The big bet at WaVe is that “chirality,” or chemistry’s version of handedness, matters in developing better RNA-based drugs. WaVe has developed a way to control the chirality of the RNA molecules it produces, and contends that this can lead to RNA drugs that could last longer in the body, be safer and more potent than RNA drugs at other companies.
WaVe first aims to one-up RNA-based drugs from Isis Pharmaceuticals (NASDAQ: ISIS), Celgene (NASDAQ: CELG), and Sarepta Therapeutics (NASDAQ: SRPT). For instance, it’s developing a drug that aims to reduce the levels of a toxic protein responsible for Huntington’s disease, the same goal as Isis’s ISIS-HTTrx. WaVe’s program for irritable bowel disease has the same target as Celgene’s GED-0301, which the Summit, NJ-based company acquired for $710 million last year. And WaVe’s potential treatment for Duchenne muscular dystrophy works in similar fashion to Sarepta’s drug eteplirsen and is meant for the same genetic subset of patients.
All these efforts, however, are very early. WaVe doesn’t expect to file papers for its first clinical tests until late 2016 or early 2017. It’s a long way from putting a scare into its more advanced rivals.
One intriguing development is Teva’s involvement in the IPO. The only previous connection between the two was as competitors. Through its buyout of Auspex Pharmaceuticals in March, Teva acquired a potential Huntington’s treatment that just a few days ago received a breakthrough therapy designation from the FDA.
Two of WaVe’s shareholders are Japan-based entities: Kagoshima Sinsangyo Sousei Investment (21.7 percent stake before the IPO), and founding investor Shin Nippon Biomedical Laboratories (9.5 percent), a CRO. Foresite Capital (6.8 percent) and a fund affiliated with Fidelity (6.2 percent) also held sizeable stakes prior to the offering.
Voyager, meanwhile, is developing gene therapies—a method of delivering genetic instructions into the body—for a variety of neurological diseases, among them Huntington’s and Parkinson’s. Voyager delivers these therapies via adeno-associated viruses, the most commonly used gene therapy delivery tool.

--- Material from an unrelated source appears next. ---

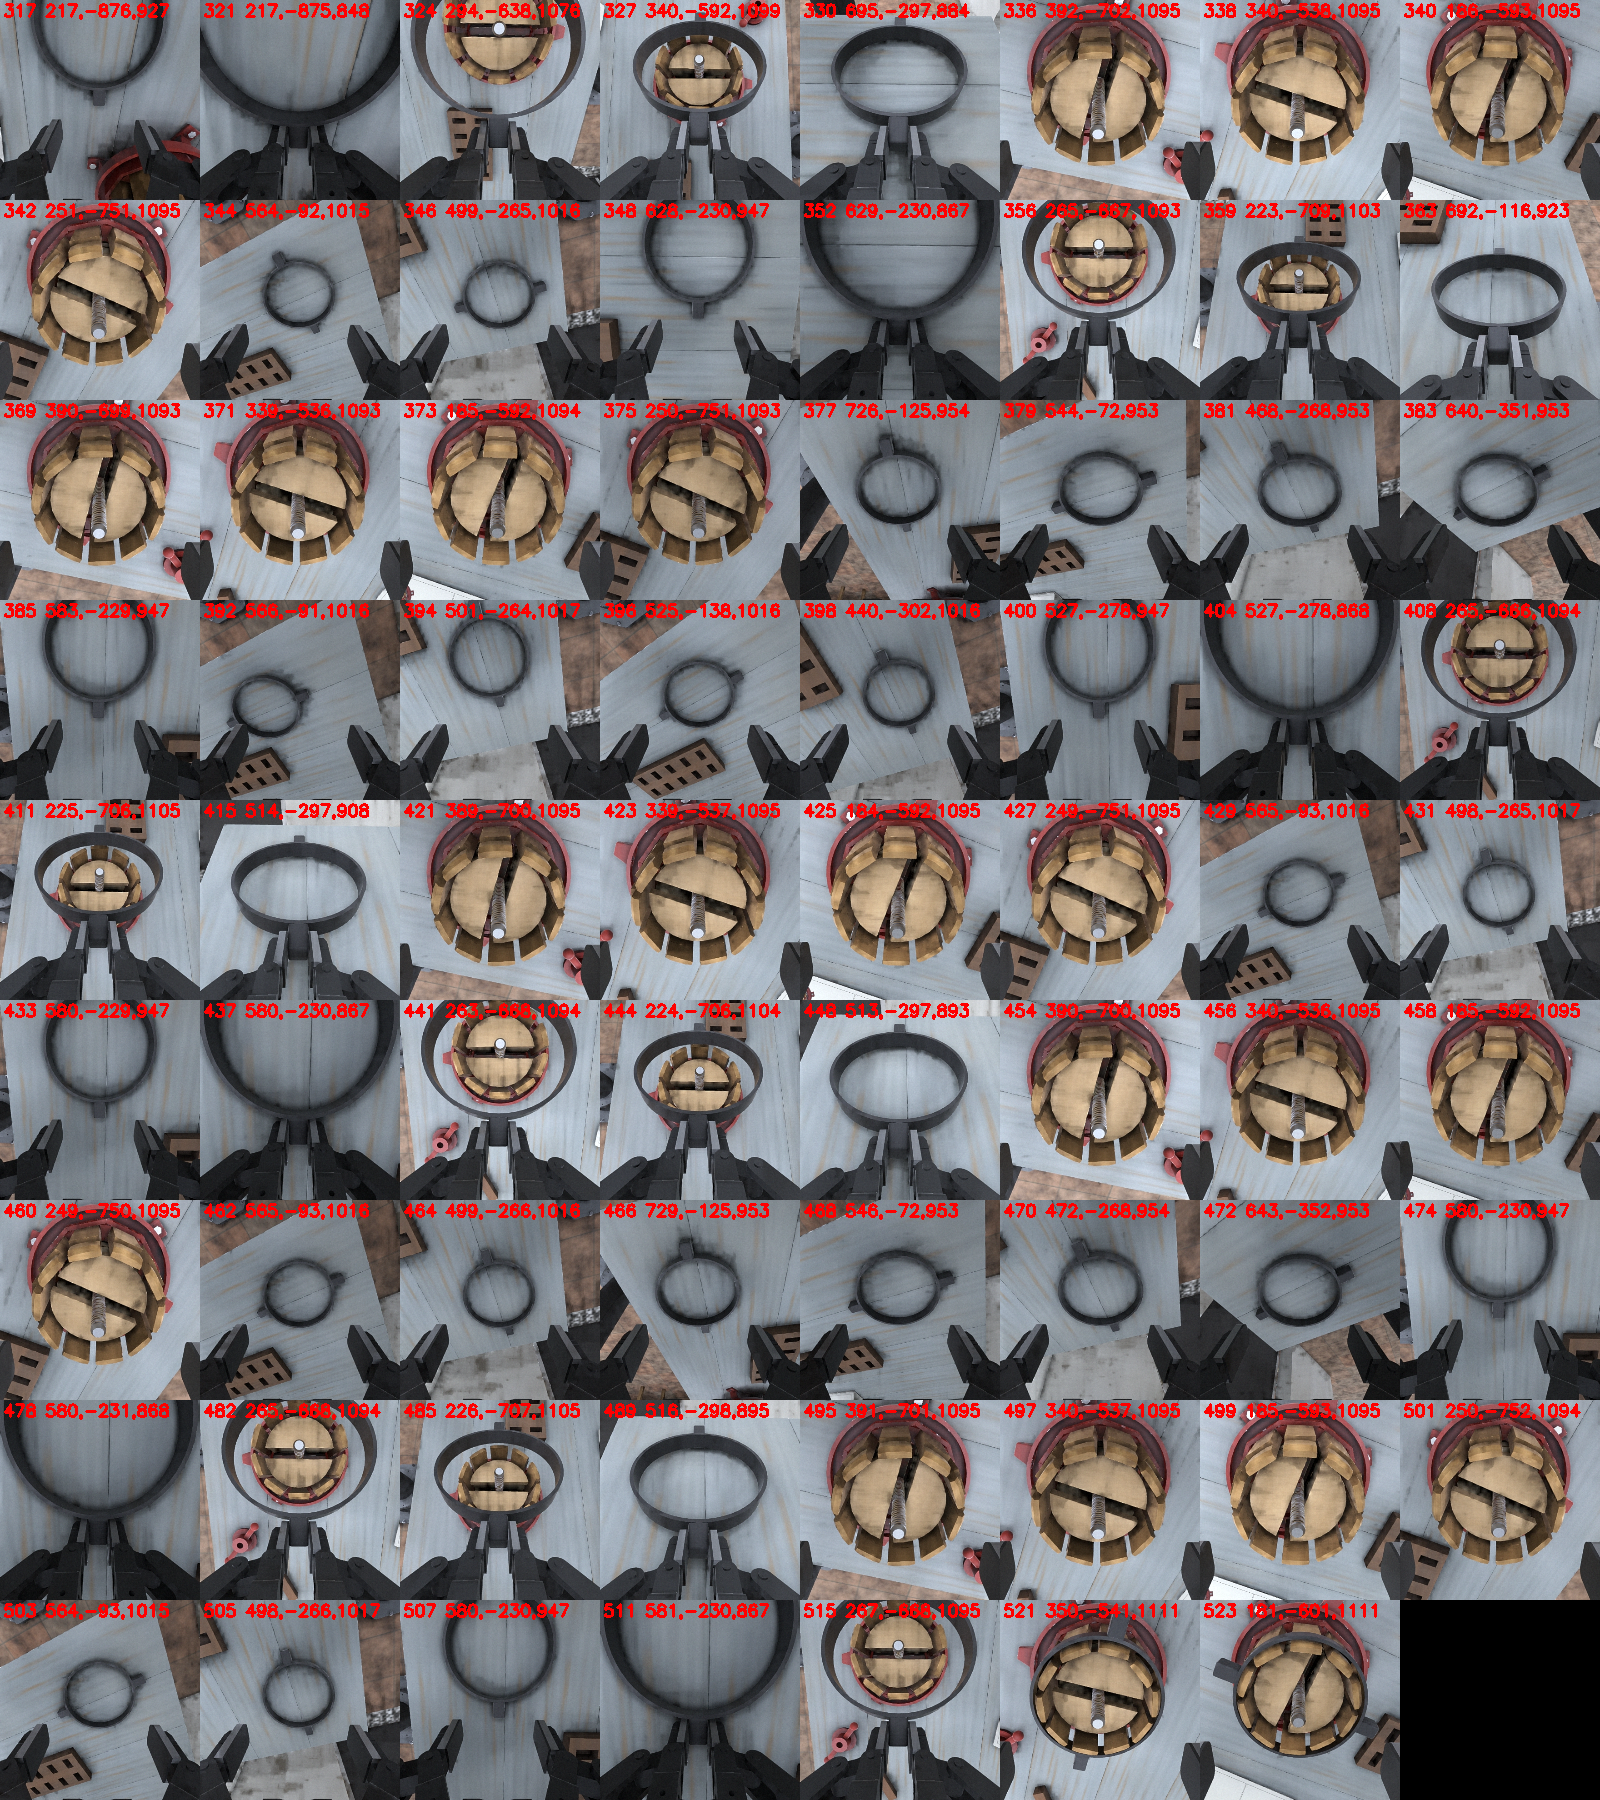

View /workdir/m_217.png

As with WaVe, Voyager is a very early stage company with big challenges ahead. No company has ever successfully delivered gene therapies to the brain or spine, which Voyager intends to do via a surgical procedure. The risks are formidable. Voyager has said in its prospectus, for instance, that in a Phase 1 trial conducted at the University of California, San Francisco for its most advanced candidate, three patients experienced hemorrhages from the brain surgery. The therapy, dubbed VY-AADC01, is meant for Parkinson’s disease patients who have not responded to treatment with levodopa, the standard of care for the disorder.

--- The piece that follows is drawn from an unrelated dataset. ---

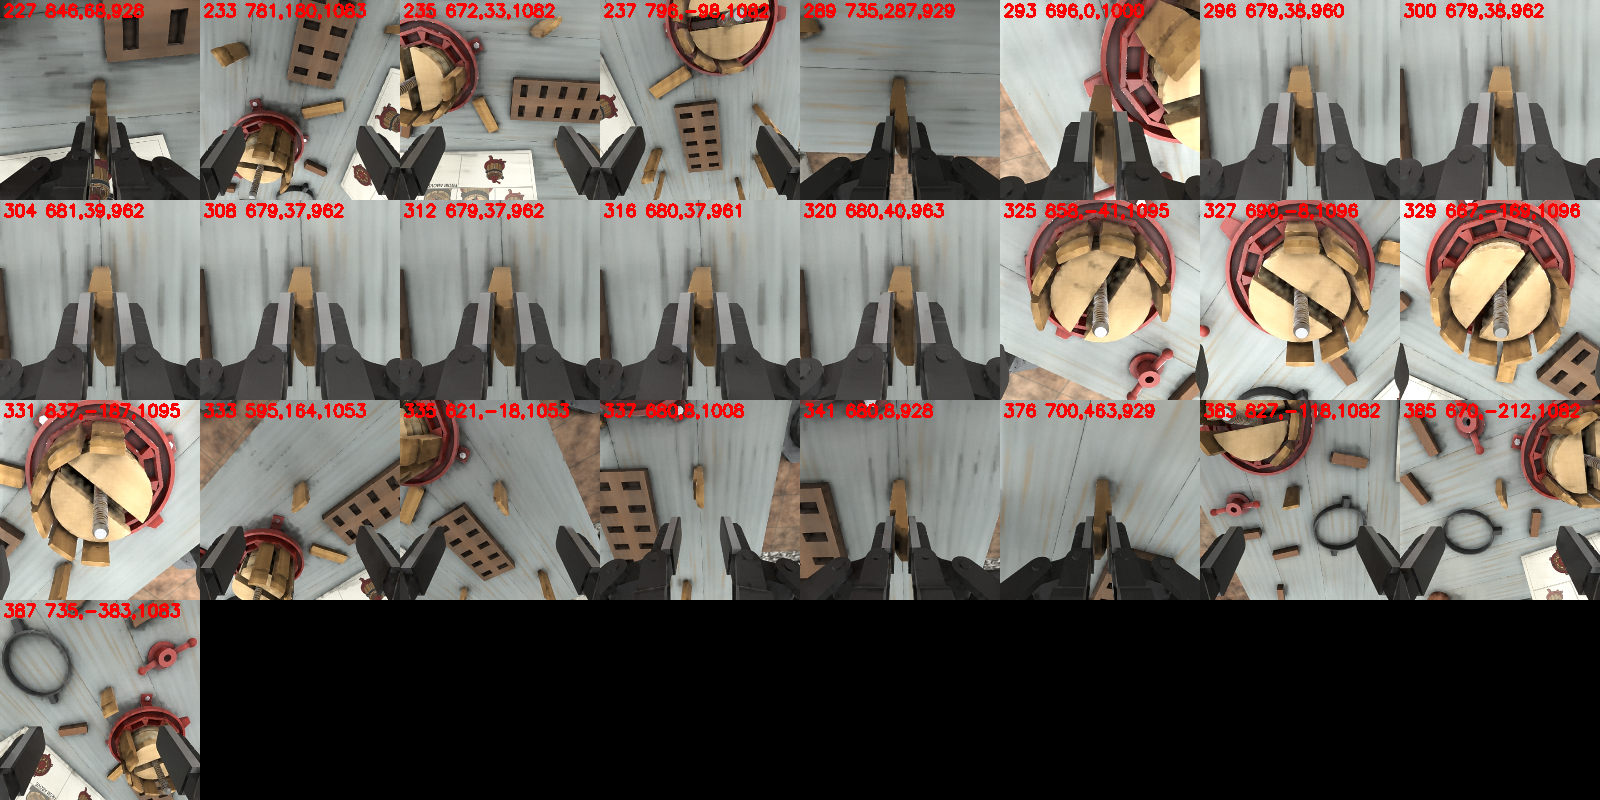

What’s more, the responses seen were also “similar to placebo effects observed in previous surgical therapies” in Parkinson’s.
Voyager is now trying to tweak the delivery, dose, and amount of gene therapy infused to get a better result, and is going to use a “modified” version of VY-AADC01 in future trials, according to the prospectus.

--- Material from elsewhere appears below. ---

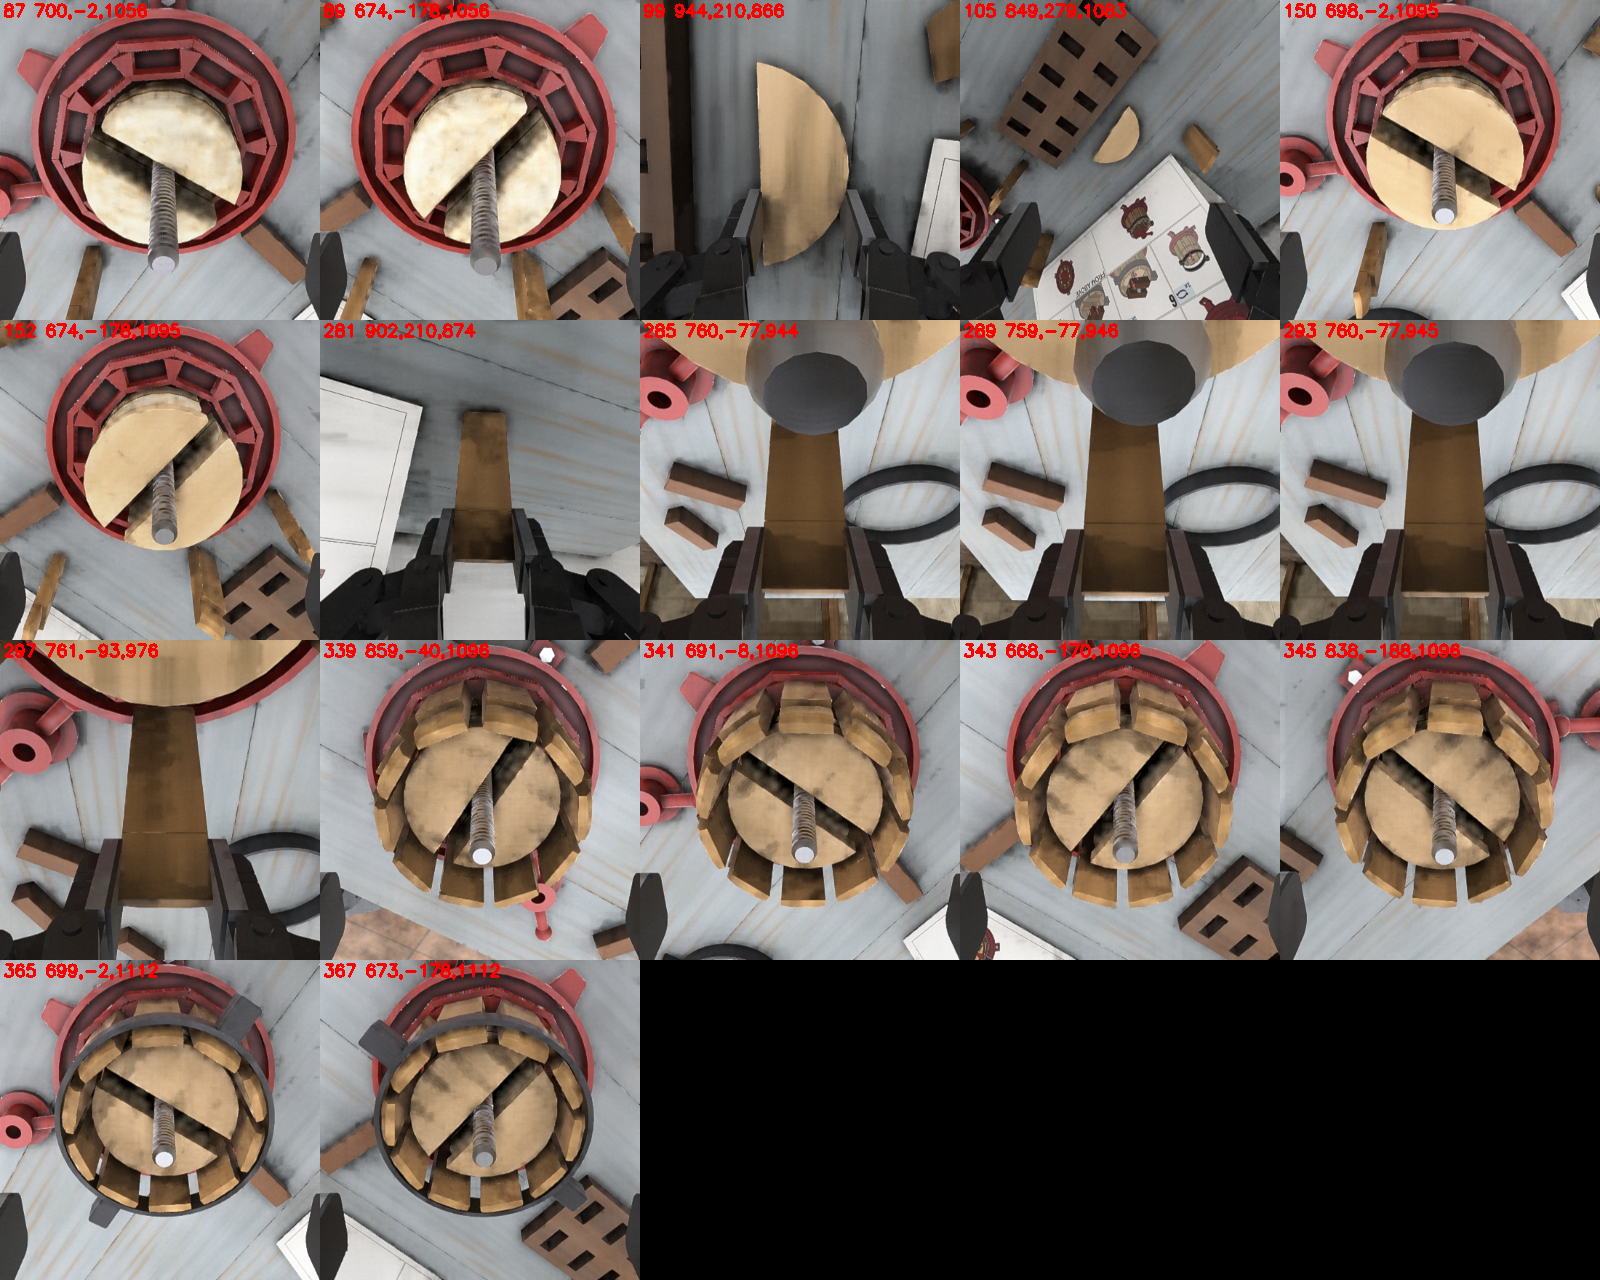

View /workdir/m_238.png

The Parkinson’s candidate is Voyager’s only therapy in human clinical testing. It has four other preclinical programs for Huntington’s, Friedreich’s ataxia, spinal muscular atrophy, and a form of amyotrophic lateral sclerosis, but the first of them likely won’t begin trials until 2017.
The early stage profiles of both Voyager and WaVe have provided a good test of the dampened enthusiasm biotech IPOs have encountered since summer’s end. While WaVe now has Teva in its corner, Voyager hopes to counter its relative lack of clinical experience with seasoned management and a big corporate alliance. It has a deal in place with Sanofi subsidiary Genzyme. Voyager staff is led by former Eli Lilly R&D chief Steven Paul and includes veterans of Genzyme, Biogen, and Alnylam Pharmaceuticals. It had about $169 million in cash on hand as of June 30. Boston venture firm Third Rock Ventures founded Voyager and held 52.6 percent of the company’s shares before the IPO.